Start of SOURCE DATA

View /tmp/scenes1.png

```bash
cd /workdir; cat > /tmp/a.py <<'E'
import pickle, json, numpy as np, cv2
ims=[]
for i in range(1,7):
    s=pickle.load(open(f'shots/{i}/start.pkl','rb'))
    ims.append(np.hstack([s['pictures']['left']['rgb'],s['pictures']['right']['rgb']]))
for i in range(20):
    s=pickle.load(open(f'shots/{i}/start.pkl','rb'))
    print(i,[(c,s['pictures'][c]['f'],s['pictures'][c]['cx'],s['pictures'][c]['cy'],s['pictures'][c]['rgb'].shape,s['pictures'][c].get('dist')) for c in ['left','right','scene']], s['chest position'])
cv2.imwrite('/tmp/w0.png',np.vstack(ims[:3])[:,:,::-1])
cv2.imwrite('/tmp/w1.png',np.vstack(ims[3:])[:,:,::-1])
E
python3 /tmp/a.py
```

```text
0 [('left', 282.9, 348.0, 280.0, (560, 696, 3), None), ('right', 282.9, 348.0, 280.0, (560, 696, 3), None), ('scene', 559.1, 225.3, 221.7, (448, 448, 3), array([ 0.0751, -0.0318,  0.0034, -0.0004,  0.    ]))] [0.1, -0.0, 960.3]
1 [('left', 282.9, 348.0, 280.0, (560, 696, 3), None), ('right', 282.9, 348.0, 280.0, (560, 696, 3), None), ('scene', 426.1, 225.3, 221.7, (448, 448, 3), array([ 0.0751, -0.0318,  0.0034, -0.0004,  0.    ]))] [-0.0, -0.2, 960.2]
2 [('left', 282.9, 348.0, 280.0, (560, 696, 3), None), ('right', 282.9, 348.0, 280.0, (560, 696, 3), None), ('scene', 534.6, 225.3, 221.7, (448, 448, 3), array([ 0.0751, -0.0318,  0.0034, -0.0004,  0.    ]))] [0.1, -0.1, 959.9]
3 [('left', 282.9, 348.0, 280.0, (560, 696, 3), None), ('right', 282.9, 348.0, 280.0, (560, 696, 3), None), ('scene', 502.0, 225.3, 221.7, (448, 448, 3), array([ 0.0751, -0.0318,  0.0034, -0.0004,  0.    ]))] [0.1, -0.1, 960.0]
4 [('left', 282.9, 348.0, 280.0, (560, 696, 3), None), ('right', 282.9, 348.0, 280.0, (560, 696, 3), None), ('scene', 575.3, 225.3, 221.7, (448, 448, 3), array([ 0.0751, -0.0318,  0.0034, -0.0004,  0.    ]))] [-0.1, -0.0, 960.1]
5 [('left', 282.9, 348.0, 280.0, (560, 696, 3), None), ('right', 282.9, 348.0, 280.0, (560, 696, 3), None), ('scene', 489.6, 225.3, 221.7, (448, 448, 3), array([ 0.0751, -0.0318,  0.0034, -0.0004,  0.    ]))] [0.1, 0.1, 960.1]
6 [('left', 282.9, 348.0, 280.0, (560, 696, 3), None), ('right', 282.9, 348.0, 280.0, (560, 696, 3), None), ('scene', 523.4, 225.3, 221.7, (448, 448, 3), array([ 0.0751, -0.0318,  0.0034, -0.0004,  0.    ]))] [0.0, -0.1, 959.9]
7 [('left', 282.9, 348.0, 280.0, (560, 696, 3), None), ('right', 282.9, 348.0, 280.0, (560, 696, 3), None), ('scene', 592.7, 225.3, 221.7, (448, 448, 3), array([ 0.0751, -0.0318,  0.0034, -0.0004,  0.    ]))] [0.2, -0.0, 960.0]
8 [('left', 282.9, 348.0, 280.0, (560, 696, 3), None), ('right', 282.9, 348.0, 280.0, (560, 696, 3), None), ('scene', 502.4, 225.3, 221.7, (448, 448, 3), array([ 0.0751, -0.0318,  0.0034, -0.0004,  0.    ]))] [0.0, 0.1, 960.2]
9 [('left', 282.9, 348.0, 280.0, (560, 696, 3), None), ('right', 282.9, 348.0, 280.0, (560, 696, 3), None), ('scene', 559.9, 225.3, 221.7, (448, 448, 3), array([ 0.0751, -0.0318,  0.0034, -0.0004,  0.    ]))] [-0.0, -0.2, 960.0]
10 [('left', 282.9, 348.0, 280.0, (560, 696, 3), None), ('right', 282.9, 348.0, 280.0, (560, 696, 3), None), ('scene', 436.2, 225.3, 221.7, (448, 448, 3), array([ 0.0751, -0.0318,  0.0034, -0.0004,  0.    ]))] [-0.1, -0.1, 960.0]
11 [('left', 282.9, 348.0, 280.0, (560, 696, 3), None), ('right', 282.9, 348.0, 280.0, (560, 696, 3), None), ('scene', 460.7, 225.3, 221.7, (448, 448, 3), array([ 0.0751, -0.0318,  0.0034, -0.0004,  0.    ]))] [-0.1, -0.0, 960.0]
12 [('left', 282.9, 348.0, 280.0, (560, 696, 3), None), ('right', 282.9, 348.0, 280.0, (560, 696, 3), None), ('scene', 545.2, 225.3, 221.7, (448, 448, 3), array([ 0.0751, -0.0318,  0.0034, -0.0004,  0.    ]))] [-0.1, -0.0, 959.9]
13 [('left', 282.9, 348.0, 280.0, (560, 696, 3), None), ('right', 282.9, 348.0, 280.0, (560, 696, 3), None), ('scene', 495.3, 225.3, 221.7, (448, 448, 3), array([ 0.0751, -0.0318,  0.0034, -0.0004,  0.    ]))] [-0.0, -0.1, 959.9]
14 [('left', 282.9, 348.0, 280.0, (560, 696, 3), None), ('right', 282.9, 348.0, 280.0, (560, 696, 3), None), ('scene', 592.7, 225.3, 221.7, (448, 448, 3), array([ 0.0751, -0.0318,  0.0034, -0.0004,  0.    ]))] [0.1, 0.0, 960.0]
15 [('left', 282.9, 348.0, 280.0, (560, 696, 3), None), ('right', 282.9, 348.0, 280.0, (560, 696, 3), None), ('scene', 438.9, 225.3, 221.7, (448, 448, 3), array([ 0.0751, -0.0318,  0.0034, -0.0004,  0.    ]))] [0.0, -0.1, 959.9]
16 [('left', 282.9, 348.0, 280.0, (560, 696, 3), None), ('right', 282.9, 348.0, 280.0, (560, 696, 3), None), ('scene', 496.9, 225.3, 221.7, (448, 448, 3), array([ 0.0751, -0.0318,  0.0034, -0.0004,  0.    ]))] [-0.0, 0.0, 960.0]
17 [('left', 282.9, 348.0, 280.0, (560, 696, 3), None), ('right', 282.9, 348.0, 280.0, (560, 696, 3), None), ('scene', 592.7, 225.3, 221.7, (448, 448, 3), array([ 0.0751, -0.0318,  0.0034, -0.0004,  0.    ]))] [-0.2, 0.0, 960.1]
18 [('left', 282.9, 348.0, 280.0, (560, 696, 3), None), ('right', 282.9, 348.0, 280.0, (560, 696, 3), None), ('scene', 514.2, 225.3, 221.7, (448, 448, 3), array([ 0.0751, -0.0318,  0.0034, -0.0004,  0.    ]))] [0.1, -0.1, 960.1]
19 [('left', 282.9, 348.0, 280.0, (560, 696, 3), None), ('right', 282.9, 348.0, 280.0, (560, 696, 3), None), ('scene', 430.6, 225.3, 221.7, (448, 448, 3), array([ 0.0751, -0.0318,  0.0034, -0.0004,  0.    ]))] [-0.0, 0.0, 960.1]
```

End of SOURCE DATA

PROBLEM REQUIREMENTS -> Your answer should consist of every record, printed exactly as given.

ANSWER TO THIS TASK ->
View /tmp/scenes1.png

```bash
cd /workdir; cat > /tmp/a.py <<'E'
import pickle, json, numpy as np, cv2
ims=[]
for i in range(1,7):
    s=pickle.load(open(f'shots/{i}/start.pkl','rb'))
    ims.append(np.hstack([s['pictures']['left']['rgb'],s['pictures']['right']['rgb']]))
for i in range(20):
    s=pickle.load(open(f'shots/{i}/start.pkl','rb'))
    print(i,[(c,s['pictures'][c]['f'],s['pictures'][c]['cx'],s['pictures'][c]['cy'],s['pictures'][c]['rgb'].shape,s['pictures'][c].get('dist')) for c in ['left','right','scene']], s['chest position'])
cv2.imwrite('/tmp/w0.png',np.vstack(ims[:3])[:,:,::-1])
cv2.imwrite('/tmp/w1.png',np.vstack(ims[3:])[:,:,::-1])
E
python3 /tmp/a.py
```

```text
0 [('left', 282.9, 348.0, 280.0, (560, 696, 3), None), ('right', 282.9, 348.0, 280.0, (560, 696, 3), None), ('scene', 559.1, 225.3, 221.7, (448, 448, 3), array([ 0.0751, -0.0318,  0.0034, -0.0004,  0.    ]))] [0.1, -0.0, 960.3]
1 [('left', 282.9, 348.0, 280.0, (560, 696, 3), None), ('right', 282.9, 348.0, 280.0, (560, 696, 3), None), ('scene', 426.1, 225.3, 221.7, (448, 448, 3), array([ 0.0751, -0.0318,  0.0034, -0.0004,  0.    ]))] [-0.0, -0.2, 960.2]
2 [('left', 282.9, 348.0, 280.0, (560, 696, 3), None), ('right', 282.9, 348.0, 280.0, (560, 696, 3), None), ('scene', 534.6, 225.3, 221.7, (448, 448, 3), array([ 0.0751, -0.0318,  0.0034, -0.0004,  0.    ]))] [0.1, -0.1, 959.9]
3 [('left', 282.9, 348.0, 280.0, (560, 696, 3), None), ('right', 282.9, 348.0, 280.0, (560, 696, 3), None), ('scene', 502.0, 225.3, 221.7, (448, 448, 3), array([ 0.0751, -0.0318,  0.0034, -0.0004,  0.    ]))] [0.1, -0.1, 960.0]
4 [('left', 282.9, 348.0, 280.0, (560, 696, 3), None), ('right', 282.9, 348.0, 280.0, (560, 696, 3), None), ('scene', 575.3, 225.3, 221.7, (448, 448, 3), array([ 0.0751, -0.0318,  0.0034, -0.0004,  0.    ]))] [-0.1, -0.0, 960.1]
5 [('left', 282.9, 348.0, 280.0, (560, 696, 3), None), ('right', 282.9, 348.0, 280.0, (560, 696, 3), None), ('scene', 489.6, 225.3, 221.7, (448, 448, 3), array([ 0.0751, -0.0318,  0.0034, -0.0004,  0.    ]))] [0.1, 0.1, 960.1]
6 [('left', 282.9, 348.0, 280.0, (560, 696, 3), None), ('right', 282.9, 348.0, 280.0, (560, 696, 3), None), ('scene', 523.4, 225.3, 221.7, (448, 448, 3), array([ 0.0751, -0.0318,  0.0034, -0.0004,  0.    ]))] [0.0, -0.1, 959.9]
7 [('left', 282.9, 348.0, 280.0, (560, 696, 3), None), ('right', 282.9, 348.0, 280.0, (560, 696, 3), None), ('scene', 592.7, 225.3, 221.7, (448, 448, 3), array([ 0.0751, -0.0318,  0.0034, -0.0004,  0.    ]))] [0.2, -0.0, 960.0]
8 [('left', 282.9, 348.0, 280.0, (560, 696, 3), None), ('right', 282.9, 348.0, 280.0, (560, 696, 3), None), ('scene', 502.4, 225.3, 221.7, (448, 448, 3), array([ 0.0751, -0.0318,  0.0034, -0.0004,  0.    ]))] [0.0, 0.1, 960.2]
9 [('left', 282.9, 348.0, 280.0, (560, 696, 3), None), ('right', 282.9, 348.0, 280.0, (560, 696, 3), None), ('scene', 559.9, 225.3, 221.7, (448, 448, 3), array([ 0.0751, -0.0318,  0.0034, -0.0004,  0.    ]))] [-0.0, -0.2, 960.0]
10 [('left', 282.9, 348.0, 280.0, (560, 696, 3), None), ('right', 282.9, 348.0, 280.0, (560, 696, 3), None), ('scene', 436.2, 225.3, 221.7, (448, 448, 3), array([ 0.0751, -0.0318,  0.0034, -0.0004,  0.    ]))] [-0.1, -0.1, 960.0]
11 [('left', 282.9, 348.0, 280.0, (560, 696, 3), None), ('right', 282.9, 348.0, 280.0, (560, 696, 3), None), ('scene', 460.7, 225.3, 221.7, (448, 448, 3), array([ 0.0751, -0.0318,  0.0034, -0.0004,  0.    ]))] [-0.1, -0.0, 960.0]
12 [('left', 282.9, 348.0, 280.0, (560, 696, 3), None), ('right', 282.9, 348.0, 280.0, (560, 696, 3), None), ('scene', 545.2, 225.3, 221.7, (448, 448, 3), array([ 0.0751, -0.0318,  0.0034, -0.0004,  0.    ]))] [-0.1, -0.0, 959.9]
13 [('left', 282.9, 348.0, 280.0, (560, 696, 3), None), ('right', 282.9, 348.0, 280.0, (560, 696, 3), None), ('scene', 495.3, 225.3, 221.7, (448, 448, 3), array([ 0.0751, -0.0318,  0.0034, -0.0004,  0.    ]))] [-0.0, -0.1, 959.9]
14 [('left', 282.9, 348.0, 280.0, (560, 696, 3), None), ('right', 282.9, 348.0, 280.0, (560, 696, 3), None), ('scene', 592.7, 225.3, 221.7, (448, 448, 3), array([ 0.0751, -0.0318,  0.0034, -0.0004,  0.    ]))] [0.1, 0.0, 960.0]
15 [('left', 282.9, 348.0, 280.0, (560, 696, 3), None), ('right', 282.9, 348.0, 280.0, (560, 696, 3), None), ('scene', 438.9, 225.3, 221.7, (448, 448, 3), array([ 0.0751, -0.0318,  0.0034, -0.0004,  0.    ]))] [0.0, -0.1, 959.9]
16 [('left', 282.9, 348.0, 280.0, (560, 696, 3), None), ('right', 282.9, 348.0, 280.0, (560, 696, 3), None), ('scene', 496.9, 225.3, 221.7, (448, 448, 3), array([ 0.0751, -0.0318,  0.0034, -0.0004,  0.    ]))] [-0.0, 0.0, 960.0]
17 [('left', 282.9, 348.0, 280.0, (560, 696, 3), None), ('right', 282.9, 348.0, 280.0, (560, 696, 3), None), ('scene', 592.7, 225.3, 221.7, (448, 448, 3), array([ 0.0751, -0.0318,  0.0034, -0.0004,  0.    ]))] [-0.2, 0.0, 960.1]
18 [('left', 282.9, 348.0, 280.0, (560, 696, 3), None), ('right', 282.9, 348.0, 280.0, (560, 696, 3), None), ('scene', 514.2, 225.3, 221.7, (448, 448, 3), array([ 0.0751, -0.0318,  0.0034, -0.0004,  0.    ]))] [0.1, -0.1, 960.1]
19 [('left', 282.9, 348.0, 280.0, (560, 696, 3), None), ('right', 282.9, 348.0, 280.0, (560, 696, 3), None), ('scene', 430.6, 225.3, 221.7, (448, 448, 3), array([ 0.0751, -0.0318,  0.0034, -0.0004,  0.    ]))] [-0.0, 0.0, 960.1]
```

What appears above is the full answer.